Thoreau Street

Izzy Martino || Fall 2025

My body slumps against a telephone pole, arms wrapped weakly around its firm wooden body. It doesn’t return the embrace. Usually, I would camouflage into the very air I breathe, but tonight, I want to scream my existence from the rooftops. Tonight, I want to curse you all:  you laughers, you criers, you teachers, you friends, drinkers, smokers, lovers.  I’m done watering down my sins. I am selfish. I want to feel blood in my veins and sweat and tears and someone else’s voice for a change. Tonight I want to feel young. Sudden fury bubbles in my throat, and all I can think is that I want to live. I want to live. I want to live, but I have no one to call. Well, I have you, but only because I’m paying. So damn you and your pills. Damn you and your diagrams, binders, textbooks. You have numbed my soul before it had a chance to feel. I don’t want your cold solutions. I want to make a mistake. You have reduced me to static. The road is empty, the streetlights dim, sidewalks desolate. This town spites me. Gusts of wind carry shrill laughter, and when they crash into me, they mock this yearning–as if the gods above have purposely denied me relief.

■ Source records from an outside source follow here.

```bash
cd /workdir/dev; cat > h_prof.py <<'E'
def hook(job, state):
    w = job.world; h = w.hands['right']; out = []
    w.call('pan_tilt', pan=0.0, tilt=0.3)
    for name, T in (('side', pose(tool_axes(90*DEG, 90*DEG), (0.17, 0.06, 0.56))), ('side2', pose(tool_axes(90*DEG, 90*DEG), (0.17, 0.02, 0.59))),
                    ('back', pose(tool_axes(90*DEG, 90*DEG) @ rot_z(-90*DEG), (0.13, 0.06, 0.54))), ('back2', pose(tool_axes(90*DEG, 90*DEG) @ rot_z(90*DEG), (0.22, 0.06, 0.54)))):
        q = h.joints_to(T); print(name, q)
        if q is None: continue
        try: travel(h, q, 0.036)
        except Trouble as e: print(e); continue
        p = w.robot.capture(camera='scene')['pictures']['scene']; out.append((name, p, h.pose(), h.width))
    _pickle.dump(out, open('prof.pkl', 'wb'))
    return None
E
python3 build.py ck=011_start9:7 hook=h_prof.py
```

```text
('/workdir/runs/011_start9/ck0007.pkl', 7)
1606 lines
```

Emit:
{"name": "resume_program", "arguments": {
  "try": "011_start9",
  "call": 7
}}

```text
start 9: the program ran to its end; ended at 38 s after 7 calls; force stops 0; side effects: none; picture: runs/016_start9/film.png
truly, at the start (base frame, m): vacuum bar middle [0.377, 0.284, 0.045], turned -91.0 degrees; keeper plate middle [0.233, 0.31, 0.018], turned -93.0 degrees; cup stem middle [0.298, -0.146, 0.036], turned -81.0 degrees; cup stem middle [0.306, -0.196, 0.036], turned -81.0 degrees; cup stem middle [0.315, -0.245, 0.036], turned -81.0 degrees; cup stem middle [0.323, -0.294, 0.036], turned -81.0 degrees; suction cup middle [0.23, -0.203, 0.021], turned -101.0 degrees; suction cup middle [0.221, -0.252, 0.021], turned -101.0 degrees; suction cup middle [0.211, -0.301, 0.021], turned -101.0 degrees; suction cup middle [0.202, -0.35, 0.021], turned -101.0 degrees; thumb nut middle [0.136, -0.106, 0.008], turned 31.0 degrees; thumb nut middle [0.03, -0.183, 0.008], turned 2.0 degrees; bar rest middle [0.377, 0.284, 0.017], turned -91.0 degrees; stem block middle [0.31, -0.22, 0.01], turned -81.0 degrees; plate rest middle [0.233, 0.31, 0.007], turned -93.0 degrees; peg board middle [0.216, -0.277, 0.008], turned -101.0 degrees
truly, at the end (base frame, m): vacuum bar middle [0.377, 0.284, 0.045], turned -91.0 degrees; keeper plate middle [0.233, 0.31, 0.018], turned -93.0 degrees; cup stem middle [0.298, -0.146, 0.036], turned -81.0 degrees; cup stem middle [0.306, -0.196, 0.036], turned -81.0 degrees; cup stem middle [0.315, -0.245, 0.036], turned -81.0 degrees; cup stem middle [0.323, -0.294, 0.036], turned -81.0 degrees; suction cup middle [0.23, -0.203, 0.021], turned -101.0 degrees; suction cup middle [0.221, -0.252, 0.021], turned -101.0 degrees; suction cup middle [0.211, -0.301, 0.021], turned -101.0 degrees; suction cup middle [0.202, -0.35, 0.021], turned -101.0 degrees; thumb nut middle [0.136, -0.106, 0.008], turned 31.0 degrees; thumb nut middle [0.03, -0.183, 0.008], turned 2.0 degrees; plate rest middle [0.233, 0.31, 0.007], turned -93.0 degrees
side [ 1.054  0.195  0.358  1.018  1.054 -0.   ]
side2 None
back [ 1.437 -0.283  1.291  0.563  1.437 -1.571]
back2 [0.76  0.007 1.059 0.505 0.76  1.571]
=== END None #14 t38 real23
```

But there are no gods, and there is no depth to my loneliness. I am just alone. I talk to my pillows in the dead of night, I have intimate conversations with my bedside table, and still yet, my body aches with want. I feel old. It’s snowing now. How long have I been at the crosswalk? Feels like hours. The light changes. I cross the street, and I stumble home, because dreaming always has a deadline.